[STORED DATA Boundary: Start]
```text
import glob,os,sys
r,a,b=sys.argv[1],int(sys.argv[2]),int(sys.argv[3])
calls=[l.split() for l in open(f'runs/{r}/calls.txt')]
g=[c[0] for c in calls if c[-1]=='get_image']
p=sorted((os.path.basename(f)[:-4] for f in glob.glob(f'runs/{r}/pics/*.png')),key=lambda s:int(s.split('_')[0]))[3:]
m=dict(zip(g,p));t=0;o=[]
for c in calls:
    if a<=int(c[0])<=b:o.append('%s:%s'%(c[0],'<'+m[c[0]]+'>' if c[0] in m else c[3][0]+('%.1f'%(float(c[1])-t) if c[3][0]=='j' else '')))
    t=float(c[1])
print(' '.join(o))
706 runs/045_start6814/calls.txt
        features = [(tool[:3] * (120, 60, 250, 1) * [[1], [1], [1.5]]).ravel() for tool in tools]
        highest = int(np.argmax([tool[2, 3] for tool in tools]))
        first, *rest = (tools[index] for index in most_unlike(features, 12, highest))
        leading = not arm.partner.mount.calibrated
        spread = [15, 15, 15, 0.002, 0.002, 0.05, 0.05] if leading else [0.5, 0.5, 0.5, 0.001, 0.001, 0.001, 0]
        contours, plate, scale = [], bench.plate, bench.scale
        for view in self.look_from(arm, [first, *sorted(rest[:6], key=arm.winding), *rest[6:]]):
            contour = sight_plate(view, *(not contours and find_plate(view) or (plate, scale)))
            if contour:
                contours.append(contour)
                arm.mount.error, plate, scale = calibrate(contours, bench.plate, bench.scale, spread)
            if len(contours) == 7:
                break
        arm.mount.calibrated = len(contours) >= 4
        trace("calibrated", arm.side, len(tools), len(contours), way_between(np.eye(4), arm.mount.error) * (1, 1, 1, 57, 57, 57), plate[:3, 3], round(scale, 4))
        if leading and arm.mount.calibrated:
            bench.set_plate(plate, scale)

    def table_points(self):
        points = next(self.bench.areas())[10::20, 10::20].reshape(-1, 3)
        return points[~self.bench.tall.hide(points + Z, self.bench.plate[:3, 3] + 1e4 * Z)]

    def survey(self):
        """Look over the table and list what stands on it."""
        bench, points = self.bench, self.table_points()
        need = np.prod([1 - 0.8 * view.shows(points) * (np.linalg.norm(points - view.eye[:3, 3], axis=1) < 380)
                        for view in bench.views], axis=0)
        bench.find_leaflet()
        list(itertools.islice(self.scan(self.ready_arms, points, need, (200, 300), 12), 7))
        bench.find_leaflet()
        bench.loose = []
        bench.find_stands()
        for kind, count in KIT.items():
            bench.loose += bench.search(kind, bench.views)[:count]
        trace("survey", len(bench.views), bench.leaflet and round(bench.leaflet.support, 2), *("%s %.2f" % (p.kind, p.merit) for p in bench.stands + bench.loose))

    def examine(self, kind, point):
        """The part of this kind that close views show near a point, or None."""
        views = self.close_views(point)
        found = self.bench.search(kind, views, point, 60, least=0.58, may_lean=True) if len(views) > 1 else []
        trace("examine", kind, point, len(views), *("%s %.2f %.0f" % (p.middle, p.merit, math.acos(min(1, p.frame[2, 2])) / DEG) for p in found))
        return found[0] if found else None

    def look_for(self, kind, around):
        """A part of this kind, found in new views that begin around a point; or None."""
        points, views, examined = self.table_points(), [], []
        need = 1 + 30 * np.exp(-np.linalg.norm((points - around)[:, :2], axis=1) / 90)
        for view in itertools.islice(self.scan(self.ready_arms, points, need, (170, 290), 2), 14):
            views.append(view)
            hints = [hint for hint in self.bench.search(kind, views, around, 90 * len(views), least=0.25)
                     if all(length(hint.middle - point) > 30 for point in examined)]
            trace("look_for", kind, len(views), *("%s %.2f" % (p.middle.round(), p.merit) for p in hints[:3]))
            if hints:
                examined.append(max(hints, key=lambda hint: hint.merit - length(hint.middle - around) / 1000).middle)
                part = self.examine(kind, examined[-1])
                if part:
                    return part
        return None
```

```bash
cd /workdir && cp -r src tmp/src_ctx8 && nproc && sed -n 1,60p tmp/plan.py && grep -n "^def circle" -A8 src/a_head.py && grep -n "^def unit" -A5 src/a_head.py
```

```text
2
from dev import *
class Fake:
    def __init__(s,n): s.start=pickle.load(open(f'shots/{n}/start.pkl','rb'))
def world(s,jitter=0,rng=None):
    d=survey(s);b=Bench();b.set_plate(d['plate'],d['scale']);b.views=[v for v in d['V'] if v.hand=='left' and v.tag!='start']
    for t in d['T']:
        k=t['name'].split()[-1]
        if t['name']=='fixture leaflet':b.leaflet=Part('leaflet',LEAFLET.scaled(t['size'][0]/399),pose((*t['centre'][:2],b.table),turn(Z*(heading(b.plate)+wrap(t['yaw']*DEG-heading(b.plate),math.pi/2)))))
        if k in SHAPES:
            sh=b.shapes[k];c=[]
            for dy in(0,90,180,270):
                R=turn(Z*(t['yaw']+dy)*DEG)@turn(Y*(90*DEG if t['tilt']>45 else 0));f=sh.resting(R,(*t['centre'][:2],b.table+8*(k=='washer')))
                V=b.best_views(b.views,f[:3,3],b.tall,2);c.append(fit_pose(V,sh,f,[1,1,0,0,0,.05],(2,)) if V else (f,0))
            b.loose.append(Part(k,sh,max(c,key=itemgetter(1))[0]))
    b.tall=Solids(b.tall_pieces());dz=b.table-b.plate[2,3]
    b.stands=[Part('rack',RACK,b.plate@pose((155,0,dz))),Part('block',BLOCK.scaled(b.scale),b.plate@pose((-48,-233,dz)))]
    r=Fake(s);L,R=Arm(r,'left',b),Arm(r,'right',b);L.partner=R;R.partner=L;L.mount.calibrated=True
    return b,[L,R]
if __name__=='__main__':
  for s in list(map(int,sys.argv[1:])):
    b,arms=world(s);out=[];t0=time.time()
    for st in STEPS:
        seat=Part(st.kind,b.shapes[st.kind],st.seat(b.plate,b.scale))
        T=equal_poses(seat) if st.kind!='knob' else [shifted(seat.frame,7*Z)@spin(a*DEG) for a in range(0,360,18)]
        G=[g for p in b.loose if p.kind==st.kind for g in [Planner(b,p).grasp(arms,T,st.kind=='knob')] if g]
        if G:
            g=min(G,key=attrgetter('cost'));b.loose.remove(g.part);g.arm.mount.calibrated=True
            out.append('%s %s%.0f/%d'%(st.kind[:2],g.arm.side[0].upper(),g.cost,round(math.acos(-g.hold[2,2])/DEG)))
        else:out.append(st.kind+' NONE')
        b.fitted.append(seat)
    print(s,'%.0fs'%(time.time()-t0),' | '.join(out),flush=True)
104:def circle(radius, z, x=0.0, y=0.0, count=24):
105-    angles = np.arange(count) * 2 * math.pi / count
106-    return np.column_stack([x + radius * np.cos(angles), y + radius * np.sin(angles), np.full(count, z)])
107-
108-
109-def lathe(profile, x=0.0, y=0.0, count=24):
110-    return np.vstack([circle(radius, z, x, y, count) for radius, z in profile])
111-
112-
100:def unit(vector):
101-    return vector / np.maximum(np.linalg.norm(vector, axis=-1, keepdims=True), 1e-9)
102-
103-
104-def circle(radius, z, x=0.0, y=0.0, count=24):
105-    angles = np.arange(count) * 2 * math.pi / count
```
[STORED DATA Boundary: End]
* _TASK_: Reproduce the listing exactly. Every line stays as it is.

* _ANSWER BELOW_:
```text
import glob,os,sys
r,a,b=sys.argv[1],int(sys.argv[2]),int(sys.argv[3])
calls=[l.split() for l in open(f'runs/{r}/calls.txt')]
g=[c[0] for c in calls if c[-1]=='get_image']
p=sorted((os.path.basename(f)[:-4] for f in glob.glob(f'runs/{r}/pics/*.png')),key=lambda s:int(s.split('_')[0]))[3:]
m=dict(zip(g,p));t=0;o=[]
for c in calls:
    if a<=int(c[0])<=b:o.append('%s:%s'%(c[0],'<'+m[c[0]]+'>' if c[0] in m else c[3][0]+('%.1f'%(float(c[1])-t) if c[3][0]=='j' else '')))
    t=float(c[1])
print(' '.join(o))
706 runs/045_start6814/calls.txt
        features = [(tool[:3] * (120, 60, 250, 1) * [[1], [1], [1.5]]).ravel() for tool in tools]
        highest = int(np.argmax([tool[2, 3] for tool in tools]))
        first, *rest = (tools[index] for index in most_unlike(features, 12, highest))
        leading = not arm.partner.mount.calibrated
        spread = [15, 15, 15, 0.002, 0.002, 0.05, 0.05] if leading else [0.5, 0.5, 0.5, 0.001, 0.001, 0.001, 0]
        contours, plate, scale = [], bench.plate, bench.scale
        for view in self.look_from(arm, [first, *sorted(rest[:6], key=arm.winding), *rest[6:]]):
            contour = sight_plate(view, *(not contours and find_plate(view) or (plate, scale)))
            if contour:
                contours.append(contour)
                arm.mount.error, plate, scale = calibrate(contours, bench.plate, bench.scale, spread)
            if len(contours) == 7:
                break
        arm.mount.calibrated = len(contours) >= 4
        trace("calibrated", arm.side, len(tools), len(contours), way_between(np.eye(4), arm.mount.error) * (1, 1, 1, 57, 57, 57), plate[:3, 3], round(scale, 4))
        if leading and arm.mount.calibrated:
            bench.set_plate(plate, scale)

    def table_points(self):
        points = next(self.bench.areas())[10::20, 10::20].reshape(-1, 3)
        return points[~self.bench.tall.hide(points + Z, self.bench.plate[:3, 3] + 1e4 * Z)]

    def survey(self):
        """Look over the table and list what stands on it."""
        bench, points = self.bench, self.table_points()
        need = np.prod([1 - 0.8 * view.shows(points) * (np.linalg.norm(points - view.eye[:3, 3], axis=1) < 380)
                        for view in bench.views], axis=0)
        bench.find_leaflet()
        list(itertools.islice(self.scan(self.ready_arms, points, need, (200, 300), 12), 7))
        bench.find_leaflet()
        bench.loose = []
        bench.find_stands()
        for kind, count in KIT.items():
            bench.loose += bench.search(kind, bench.views)[:count]
        trace("survey", len(bench.views), bench.leaflet and round(bench.leaflet.support, 2), *("%s %.2f" % (p.kind, p.merit) for p in bench.stands + bench.loose))

    def examine(self, kind, point):
        """The part of this kind that close views show near a point, or None."""
        views = self.close_views(point)
        found = self.bench.search(kind, views, point, 60, least=0.58, may_lean=True) if len(views) > 1 else []
        trace("examine", kind, point, len(views), *("%s %.2f %.0f" % (p.middle, p.merit, math.acos(min(1, p.frame[2, 2])) / DEG) for p in found))
        return found[0] if found else None

    def look_for(self, kind, around):
        """A part of this kind, found in new views that begin around a point; or None."""
        points, views, examined = self.table_points(), [], []
        need = 1 + 30 * np.exp(-np.linalg.norm((points - around)[:, :2], axis=1) / 90)
        for view in itertools.islice(self.scan(self.ready_arms, points, need, (170, 290), 2), 14):
            views.append(view)
            hints = [hint for hint in self.bench.search(kind, views, around, 90 * len(views), least=0.25)
                     if all(length(hint.middle - point) > 30 for point in examined)]
            trace("look_for", kind, len(views), *("%s %.2f" % (p.middle.round(), p.merit) for p in hints[:3]))
            if hints:
                examined.append(max(hints, key=lambda hint: hint.merit - length(hint.middle - around) / 1000).middle)
                part = self.examine(kind, examined[-1])
                if part:
                    return part
        return None
```

```bash
cd /workdir && cp -r src tmp/src_ctx8 && nproc && sed -n 1,60p tmp/plan.py && grep -n "^def circle" -A8 src/a_head.py && grep -n "^def unit" -A5 src/a_head.py
```

```text
2
from dev import *
class Fake:
    def __init__(s,n): s.start=pickle.load(open(f'shots/{n}/start.pkl','rb'))
def world(s,jitter=0,rng=None):
    d=survey(s);b=Bench();b.set_plate(d['plate'],d['scale']);b.views=[v for v in d['V'] if v.hand=='left' and v.tag!='start']
    for t in d['T']:
        k=t['name'].split()[-1]
        if t['name']=='fixture leaflet':b.leaflet=Part('leaflet',LEAFLET.scaled(t['size'][0]/399),pose((*t['centre'][:2],b.table),turn(Z*(heading(b.plate)+wrap(t['yaw']*DEG-heading(b.plate),math.pi/2)))))
        if k in SHAPES:
            sh=b.shapes[k];c=[]
            for dy in(0,90,180,270):
                R=turn(Z*(t['yaw']+dy)*DEG)@turn(Y*(90*DEG if t['tilt']>45 else 0));f=sh.resting(R,(*t['centre'][:2],b.table+8*(k=='washer')))
                V=b.best_views(b.views,f[:3,3],b.tall,2);c.append(fit_pose(V,sh,f,[1,1,0,0,0,.05],(2,)) if V else (f,0))
            b.loose.append(Part(k,sh,max(c,key=itemgetter(1))[0]))
    b.tall=Solids(b.tall_pieces());dz=b.table-b.plate[2,3]
    b.stands=[Part('rack',RACK,b.plate@pose((155,0,dz))),Part('block',BLOCK.scaled(b.scale),b.plate@pose((-48,-233,dz)))]
    r=Fake(s);L,R=Arm(r,'left',b),Arm(r,'right',b);L.partner=R;R.partner=L;L.mount.calibrated=True
    return b,[L,R]
if __name__=='__main__':
  for s in list(map(int,sys.argv[1:])):
    b,arms=world(s);out=[];t0=time.time()
    for st in STEPS:
        seat=Part(st.kind,b.shapes[st.kind],st.seat(b.plate,b.scale))
        T=equal_poses(seat) if st.kind!='knob' else [shifted(seat.frame,7*Z)@spin(a*DEG) for a in range(0,360,18)]
        G=[g for p in b.loose if p.kind==st.kind for g in [Planner(b,p).grasp(arms,T,st.kind=='knob')] if g]
        if G:
            g=min(G,key=attrgetter('cost'));b.loose.remove(g.part);g.arm.mount.calibrated=True
            out.append('%s %s%.0f/%d'%(st.kind[:2],g.arm.side[0].upper(),g.cost,round(math.acos(-g.hold[2,2])/DEG)))
        else:out.append(st.kind+' NONE')
        b.fitted.append(seat)
    print(s,'%.0fs'%(time.time()-t0),' | '.join(out),flush=True)
104:def circle(radius, z, x=0.0, y=0.0, count=24):
105-    angles = np.arange(count) * 2 * math.pi / count
106-    return np.column_stack([x + radius * np.cos(angles), y + radius * np.sin(angles), np.full(count, z)])
107-
108-
109-def lathe(profile, x=0.0, y=0.0, count=24):
110-    return np.vstack([circle(radius, z, x, y, count) for radius, z in profile])
111-
112-
100:def unit(vector):
101-    return vector / np.maximum(np.linalg.norm(vector, axis=-1, keepdims=True), 1e-9)
102-
103-
104-def circle(radius, z, x=0.0, y=0.0, count=24):
105-    angles = np.arange(count) * 2 * math.pi / count
```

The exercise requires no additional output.